Добавить в цитаты Настройки чтения

Страница 8 из 91

Нат, очень довольный, громко рассмеялся, хлопнул себя по бедрам.

– И вы, наверное, думали, что отсюда выскочит людоед, затащит вас внутрь и съест.

– Но это оказалось правдой. Не успела я войти в дом, как стала вашей пленницей. Вашей горничной, вашей служанкой.

Она грациозно взмахнула рукой, опустила голову и сделала изящный глубокий реверанс. Волосы закрыли ее лицо, словно занавес.
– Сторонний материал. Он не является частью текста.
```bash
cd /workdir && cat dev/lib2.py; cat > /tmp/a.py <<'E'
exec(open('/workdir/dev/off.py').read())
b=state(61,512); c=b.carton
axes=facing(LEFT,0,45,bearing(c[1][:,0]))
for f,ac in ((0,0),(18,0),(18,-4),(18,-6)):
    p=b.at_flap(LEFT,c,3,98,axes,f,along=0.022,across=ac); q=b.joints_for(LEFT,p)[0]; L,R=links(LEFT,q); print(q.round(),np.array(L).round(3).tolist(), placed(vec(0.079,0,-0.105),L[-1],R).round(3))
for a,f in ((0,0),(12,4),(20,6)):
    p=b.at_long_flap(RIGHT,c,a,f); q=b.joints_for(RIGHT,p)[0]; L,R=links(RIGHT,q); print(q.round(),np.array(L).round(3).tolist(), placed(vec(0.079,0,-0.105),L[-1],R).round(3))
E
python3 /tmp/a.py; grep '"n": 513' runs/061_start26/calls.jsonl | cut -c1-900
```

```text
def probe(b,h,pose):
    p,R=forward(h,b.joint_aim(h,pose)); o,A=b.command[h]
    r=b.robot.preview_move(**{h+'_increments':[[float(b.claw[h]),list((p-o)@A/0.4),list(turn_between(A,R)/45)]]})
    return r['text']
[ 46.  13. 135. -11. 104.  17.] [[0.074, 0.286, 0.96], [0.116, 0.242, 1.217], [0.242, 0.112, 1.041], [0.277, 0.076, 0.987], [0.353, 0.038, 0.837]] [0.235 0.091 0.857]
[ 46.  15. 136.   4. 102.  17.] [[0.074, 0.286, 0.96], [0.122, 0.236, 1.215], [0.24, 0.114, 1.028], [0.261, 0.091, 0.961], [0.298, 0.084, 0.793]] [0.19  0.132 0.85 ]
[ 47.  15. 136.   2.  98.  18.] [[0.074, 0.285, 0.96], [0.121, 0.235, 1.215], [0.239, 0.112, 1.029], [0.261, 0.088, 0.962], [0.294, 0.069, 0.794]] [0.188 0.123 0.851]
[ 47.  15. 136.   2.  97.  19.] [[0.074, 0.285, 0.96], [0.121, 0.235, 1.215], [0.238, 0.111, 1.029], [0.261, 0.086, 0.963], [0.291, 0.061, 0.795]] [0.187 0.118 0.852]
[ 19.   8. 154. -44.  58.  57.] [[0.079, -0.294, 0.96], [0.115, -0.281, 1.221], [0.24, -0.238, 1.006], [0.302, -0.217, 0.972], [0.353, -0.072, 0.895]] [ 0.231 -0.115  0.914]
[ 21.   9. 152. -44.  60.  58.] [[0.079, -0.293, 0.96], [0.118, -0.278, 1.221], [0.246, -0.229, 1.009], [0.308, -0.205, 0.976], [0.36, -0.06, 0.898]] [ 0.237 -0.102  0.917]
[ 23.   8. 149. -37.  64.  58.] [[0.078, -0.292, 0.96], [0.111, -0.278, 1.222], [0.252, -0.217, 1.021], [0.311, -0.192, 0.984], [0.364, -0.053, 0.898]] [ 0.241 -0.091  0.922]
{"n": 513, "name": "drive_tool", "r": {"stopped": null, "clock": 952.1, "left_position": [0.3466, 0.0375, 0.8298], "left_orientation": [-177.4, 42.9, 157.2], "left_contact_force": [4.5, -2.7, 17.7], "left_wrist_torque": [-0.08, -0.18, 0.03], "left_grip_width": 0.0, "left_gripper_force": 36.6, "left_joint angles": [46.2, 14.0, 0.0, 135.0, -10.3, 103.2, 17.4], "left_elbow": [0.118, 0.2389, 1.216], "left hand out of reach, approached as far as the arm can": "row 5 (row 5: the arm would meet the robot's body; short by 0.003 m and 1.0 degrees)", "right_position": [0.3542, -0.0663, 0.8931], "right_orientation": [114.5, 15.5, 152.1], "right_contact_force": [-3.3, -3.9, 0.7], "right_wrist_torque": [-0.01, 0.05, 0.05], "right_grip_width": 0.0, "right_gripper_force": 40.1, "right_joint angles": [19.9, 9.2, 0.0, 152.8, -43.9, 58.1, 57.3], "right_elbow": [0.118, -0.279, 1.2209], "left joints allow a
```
– Ваши желания для меня закон, сир.

Ее высокий, пронзительный смех в сочетании с хриплым хохотом Ната звучал странной какофонией в ушах Хэма. Человеку, не знающему отца, его поведение показалось бы фривольным.

Девушка резко выпрямилась, откинула волосы с лица, словно занавески на окне, бросила озорной взгляд на Хэма.

– Молодой человек, принесите мне передник. Надо приниматься за работу.

Ответные слова вырвались у Хэма сами собой:

– Слушаю, мэм.

Они сидели за большим круглым кухонным столом, и пили кофе со сливками, которые Келли добыла из кувшинов с молоком.

– Жирные, как масло.

Она провела по краю кувшина указательным пальцем и облизала его маленьким розовым язычком.

– Вы похожи на кошку, – заметил Нат.

Она сощурила глаза так, что остались лишь узкие щелочки.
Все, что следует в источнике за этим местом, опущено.